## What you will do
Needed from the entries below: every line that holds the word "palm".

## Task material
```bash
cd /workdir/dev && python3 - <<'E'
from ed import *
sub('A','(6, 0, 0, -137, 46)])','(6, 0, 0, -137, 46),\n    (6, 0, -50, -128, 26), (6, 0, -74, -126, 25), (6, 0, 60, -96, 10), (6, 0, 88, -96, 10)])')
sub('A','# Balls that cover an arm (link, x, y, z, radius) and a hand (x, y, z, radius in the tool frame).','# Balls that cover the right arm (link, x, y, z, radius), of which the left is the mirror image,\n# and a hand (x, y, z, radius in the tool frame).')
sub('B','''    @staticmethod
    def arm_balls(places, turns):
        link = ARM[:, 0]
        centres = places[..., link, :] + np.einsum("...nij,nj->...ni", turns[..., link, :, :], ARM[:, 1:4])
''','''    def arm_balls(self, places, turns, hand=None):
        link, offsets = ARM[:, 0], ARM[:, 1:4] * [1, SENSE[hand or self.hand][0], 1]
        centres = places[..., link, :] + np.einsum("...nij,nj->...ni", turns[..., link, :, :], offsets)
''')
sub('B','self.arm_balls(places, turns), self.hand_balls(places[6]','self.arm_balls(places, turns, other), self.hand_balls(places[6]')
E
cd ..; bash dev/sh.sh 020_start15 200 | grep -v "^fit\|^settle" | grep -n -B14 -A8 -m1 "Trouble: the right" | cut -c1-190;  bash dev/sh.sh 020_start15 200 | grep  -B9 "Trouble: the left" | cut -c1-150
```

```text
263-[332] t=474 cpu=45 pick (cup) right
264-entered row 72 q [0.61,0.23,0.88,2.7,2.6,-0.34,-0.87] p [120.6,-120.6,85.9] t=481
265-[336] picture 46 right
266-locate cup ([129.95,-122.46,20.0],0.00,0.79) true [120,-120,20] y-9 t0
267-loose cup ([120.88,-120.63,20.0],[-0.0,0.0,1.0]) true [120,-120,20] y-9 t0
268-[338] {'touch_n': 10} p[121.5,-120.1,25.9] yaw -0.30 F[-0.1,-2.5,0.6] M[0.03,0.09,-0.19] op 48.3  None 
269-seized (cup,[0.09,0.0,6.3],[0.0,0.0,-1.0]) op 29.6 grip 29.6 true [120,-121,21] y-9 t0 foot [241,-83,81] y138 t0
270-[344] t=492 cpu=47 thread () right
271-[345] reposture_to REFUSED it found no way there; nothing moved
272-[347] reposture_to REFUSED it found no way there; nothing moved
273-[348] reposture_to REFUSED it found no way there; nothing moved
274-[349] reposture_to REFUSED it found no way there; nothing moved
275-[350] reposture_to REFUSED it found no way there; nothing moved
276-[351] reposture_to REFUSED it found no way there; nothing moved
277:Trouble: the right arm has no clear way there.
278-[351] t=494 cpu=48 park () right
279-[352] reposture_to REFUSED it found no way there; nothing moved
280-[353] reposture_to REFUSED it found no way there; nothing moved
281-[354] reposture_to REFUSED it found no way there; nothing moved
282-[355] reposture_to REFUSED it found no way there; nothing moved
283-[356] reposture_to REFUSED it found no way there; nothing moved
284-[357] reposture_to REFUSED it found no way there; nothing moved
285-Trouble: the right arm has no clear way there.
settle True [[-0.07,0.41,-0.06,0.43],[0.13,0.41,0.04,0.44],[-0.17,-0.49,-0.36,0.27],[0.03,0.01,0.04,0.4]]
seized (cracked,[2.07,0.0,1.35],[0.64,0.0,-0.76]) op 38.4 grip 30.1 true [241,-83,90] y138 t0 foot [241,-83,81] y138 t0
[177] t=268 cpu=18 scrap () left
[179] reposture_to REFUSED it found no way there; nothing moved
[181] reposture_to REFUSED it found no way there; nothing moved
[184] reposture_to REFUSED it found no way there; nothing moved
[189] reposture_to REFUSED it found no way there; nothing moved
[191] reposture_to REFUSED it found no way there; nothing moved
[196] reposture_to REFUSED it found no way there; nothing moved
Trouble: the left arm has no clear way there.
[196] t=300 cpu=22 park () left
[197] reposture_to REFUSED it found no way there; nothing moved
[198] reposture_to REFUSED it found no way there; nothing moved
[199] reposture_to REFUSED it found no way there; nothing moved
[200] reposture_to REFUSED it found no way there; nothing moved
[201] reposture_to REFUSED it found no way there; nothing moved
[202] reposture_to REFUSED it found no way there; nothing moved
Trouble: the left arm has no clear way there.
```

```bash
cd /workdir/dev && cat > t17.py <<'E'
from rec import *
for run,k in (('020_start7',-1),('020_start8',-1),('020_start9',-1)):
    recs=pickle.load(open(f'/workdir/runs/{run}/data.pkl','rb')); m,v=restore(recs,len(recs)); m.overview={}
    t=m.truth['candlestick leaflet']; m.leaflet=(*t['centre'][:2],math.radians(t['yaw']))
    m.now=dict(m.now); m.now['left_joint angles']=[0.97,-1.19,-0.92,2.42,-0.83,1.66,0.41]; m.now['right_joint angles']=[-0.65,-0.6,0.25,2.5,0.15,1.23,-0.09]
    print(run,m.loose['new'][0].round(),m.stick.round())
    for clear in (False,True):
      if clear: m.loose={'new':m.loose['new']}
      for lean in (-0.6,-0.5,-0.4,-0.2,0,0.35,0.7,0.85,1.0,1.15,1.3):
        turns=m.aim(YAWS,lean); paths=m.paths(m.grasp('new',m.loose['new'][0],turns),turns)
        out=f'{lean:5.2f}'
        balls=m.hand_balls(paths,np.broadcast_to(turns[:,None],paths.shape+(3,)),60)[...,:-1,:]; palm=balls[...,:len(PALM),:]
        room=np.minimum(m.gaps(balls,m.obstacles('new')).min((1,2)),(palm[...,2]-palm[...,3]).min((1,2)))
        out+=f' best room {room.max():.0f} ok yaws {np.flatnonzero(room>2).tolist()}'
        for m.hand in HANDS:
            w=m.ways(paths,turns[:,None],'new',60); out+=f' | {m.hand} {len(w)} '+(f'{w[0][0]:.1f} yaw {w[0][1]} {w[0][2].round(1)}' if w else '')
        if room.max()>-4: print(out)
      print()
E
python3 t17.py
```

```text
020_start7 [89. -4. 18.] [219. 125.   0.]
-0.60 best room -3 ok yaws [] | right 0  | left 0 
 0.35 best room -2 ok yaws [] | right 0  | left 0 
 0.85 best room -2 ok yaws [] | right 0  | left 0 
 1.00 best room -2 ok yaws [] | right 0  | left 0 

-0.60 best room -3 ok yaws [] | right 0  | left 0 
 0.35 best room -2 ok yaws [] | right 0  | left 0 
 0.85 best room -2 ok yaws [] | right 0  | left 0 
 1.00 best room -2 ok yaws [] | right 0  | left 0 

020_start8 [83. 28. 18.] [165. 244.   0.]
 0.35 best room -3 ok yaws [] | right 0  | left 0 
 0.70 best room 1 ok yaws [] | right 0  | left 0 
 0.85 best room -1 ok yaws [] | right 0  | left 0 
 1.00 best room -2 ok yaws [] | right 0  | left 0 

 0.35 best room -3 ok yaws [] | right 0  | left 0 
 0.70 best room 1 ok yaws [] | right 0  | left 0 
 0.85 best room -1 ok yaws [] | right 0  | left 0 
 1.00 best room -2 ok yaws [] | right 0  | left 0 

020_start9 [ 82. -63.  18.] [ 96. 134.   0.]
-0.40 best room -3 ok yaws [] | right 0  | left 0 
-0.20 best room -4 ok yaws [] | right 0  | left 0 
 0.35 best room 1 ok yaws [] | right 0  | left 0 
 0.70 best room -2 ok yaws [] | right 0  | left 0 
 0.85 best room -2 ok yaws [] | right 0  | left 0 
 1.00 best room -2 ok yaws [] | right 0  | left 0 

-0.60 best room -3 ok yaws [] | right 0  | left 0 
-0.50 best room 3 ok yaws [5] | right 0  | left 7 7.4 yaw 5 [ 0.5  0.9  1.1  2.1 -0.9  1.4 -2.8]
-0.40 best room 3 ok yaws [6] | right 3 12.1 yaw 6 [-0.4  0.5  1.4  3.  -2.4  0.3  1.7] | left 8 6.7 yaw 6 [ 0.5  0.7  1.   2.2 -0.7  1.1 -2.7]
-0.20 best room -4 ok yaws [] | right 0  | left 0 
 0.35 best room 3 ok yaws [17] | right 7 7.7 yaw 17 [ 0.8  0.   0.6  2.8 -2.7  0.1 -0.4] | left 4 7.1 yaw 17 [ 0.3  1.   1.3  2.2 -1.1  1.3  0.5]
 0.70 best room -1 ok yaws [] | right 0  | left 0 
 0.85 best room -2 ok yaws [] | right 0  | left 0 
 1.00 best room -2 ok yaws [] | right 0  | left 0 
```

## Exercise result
        balls=m.hand_balls(paths,np.broadcast_to(turns[:,None],paths.shape+(3,)),60)[...,:-1,:]; palm=balls[...,:len(PALM),:]
        room=np.minimum(m.gaps(balls,m.obstacles('new')).min((1,2)),(palm[...,2]-palm[...,3]).min((1,2)))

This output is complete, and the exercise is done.